In the past few days I have been to Darwin and then to Dili in East Timor. I have been on interminable bone-jarring four-wheel rides on narrow roads throughout the new island nation. Taking some of the rice there that you donated to feed hungry kids.

I went to Dili and Bacau and Lospalos and Laga and Fuiloro in the extreme north-east. Near the Moluccas.

I gave a water pump to a village of 300 people who have not had access to water for two months and I met personally and sponsored two young girls to go to boarding school – where they will be housed and fed and taught – for three years.

One, Ofelia, is fifteen. Her father was killed by the dreaded militia in 1999. Last weekend was my first ever visit to East Timor. A physically beautiful country that reminded me of Jamaica or Kaua’i in Hawaii. And the people, especially the kids, were beautiful.

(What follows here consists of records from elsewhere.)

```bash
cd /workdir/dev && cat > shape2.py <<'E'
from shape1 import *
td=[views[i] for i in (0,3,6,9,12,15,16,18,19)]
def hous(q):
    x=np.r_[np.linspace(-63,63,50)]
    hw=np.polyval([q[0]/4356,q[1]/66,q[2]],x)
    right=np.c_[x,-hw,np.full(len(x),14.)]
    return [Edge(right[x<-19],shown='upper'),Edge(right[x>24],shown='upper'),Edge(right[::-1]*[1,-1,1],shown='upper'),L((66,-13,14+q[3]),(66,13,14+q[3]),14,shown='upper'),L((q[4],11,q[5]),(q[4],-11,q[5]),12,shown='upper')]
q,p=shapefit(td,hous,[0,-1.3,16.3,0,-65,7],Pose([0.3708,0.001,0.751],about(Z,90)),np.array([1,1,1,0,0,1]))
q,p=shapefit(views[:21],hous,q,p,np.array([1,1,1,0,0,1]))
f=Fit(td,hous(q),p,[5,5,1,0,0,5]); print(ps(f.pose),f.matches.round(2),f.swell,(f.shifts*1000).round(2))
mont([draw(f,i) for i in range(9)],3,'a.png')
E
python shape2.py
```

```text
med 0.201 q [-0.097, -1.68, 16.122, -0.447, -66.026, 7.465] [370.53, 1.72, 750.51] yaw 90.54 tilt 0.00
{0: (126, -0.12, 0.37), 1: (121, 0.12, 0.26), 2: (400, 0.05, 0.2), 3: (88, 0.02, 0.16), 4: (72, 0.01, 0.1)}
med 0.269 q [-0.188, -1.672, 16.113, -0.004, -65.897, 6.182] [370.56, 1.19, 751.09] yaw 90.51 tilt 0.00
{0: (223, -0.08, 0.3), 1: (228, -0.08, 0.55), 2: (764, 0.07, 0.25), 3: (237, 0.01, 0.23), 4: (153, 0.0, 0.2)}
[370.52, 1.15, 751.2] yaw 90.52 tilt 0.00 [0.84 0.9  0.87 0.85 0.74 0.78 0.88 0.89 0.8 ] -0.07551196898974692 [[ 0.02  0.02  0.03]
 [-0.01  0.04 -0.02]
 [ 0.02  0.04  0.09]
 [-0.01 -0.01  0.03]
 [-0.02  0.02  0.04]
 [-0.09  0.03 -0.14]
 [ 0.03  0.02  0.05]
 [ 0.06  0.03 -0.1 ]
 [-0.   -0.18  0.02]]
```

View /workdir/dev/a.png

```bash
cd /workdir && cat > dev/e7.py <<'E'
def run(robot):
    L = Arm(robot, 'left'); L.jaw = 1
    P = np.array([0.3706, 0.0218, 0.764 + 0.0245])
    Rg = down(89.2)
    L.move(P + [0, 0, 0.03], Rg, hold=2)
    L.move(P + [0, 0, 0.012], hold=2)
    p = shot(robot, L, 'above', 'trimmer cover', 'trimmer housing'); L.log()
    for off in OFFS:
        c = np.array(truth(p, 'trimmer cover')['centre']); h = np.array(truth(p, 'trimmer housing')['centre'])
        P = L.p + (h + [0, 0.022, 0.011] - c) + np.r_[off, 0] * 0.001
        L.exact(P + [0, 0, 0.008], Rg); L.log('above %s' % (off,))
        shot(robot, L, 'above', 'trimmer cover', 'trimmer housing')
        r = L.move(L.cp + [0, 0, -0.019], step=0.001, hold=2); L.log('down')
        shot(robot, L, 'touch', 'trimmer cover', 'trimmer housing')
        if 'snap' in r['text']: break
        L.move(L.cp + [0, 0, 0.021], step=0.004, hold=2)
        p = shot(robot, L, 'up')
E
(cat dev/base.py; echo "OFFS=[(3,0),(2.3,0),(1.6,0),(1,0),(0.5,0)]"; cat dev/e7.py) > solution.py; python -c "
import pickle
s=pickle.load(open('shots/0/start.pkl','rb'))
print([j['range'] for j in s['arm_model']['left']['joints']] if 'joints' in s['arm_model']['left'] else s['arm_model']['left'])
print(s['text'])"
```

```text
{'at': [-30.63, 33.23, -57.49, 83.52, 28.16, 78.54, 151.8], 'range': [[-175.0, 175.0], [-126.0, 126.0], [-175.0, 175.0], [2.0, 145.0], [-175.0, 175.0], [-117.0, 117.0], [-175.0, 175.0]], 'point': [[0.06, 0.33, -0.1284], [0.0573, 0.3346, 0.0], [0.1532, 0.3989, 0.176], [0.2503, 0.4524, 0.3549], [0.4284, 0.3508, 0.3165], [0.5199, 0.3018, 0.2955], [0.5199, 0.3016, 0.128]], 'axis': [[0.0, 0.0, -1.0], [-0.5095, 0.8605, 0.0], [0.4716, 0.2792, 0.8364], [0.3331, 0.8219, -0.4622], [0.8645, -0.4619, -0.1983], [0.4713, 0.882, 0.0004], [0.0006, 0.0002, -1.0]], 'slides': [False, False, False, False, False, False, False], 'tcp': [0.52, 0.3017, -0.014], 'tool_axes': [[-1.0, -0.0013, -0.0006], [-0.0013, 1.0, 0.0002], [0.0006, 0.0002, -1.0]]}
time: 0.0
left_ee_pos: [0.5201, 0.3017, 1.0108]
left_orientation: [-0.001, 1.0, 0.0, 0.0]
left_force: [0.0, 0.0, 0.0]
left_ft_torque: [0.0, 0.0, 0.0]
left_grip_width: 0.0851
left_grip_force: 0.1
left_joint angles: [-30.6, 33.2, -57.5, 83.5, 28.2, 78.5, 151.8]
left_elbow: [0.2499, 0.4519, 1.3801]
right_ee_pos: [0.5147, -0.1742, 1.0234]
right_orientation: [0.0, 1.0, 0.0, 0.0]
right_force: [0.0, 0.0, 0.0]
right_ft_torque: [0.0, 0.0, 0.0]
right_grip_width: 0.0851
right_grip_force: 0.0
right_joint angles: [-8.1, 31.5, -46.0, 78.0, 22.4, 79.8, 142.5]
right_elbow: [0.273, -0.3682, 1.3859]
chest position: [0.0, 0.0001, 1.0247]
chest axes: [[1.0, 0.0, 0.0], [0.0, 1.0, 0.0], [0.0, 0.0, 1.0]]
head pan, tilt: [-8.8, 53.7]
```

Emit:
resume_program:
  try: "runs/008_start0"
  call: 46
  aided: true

Remember: Sixty per cent of East Timorese people are under the age of twenty. Their parents, the older ones, were slaughtered by the Indonesians and the Militia when Timorese turned on their own during what they now simplistically call “the troubles”.

On the drive north from Dili to Lospalos you see again and again the burnt out hulks of places that used to be houses and schools and hospitals.

Shell after shell. Roofless, gutted, forlorn, relics. And you think: How can people be so vicious, so vindictive, so malevolent to their OWN people?

And the stories of personal bravery. The Timorese priest who stayed with another elderly Portuguese priest who just refused to leave his station.

I met girls who were raped as 14-year-olds by drug-stoked Timorese militia. That awful. I met a Catholic Sister who, somehow, hid more than twenty vulnerable young girls in a convent room, as drunken men were smashing at the front door.

She then led them safely into the mountains for weeks of sleeping under logs and trees.

As an atheist I have met some incredibly dedicated and committed religious people in recent days.

Met a lot of people living in wretched, hungry, primitive conditions too. But this little country, born in blood, I DO believe will survive.

And many of you can say, honestly and proudly: I helped. So thank you.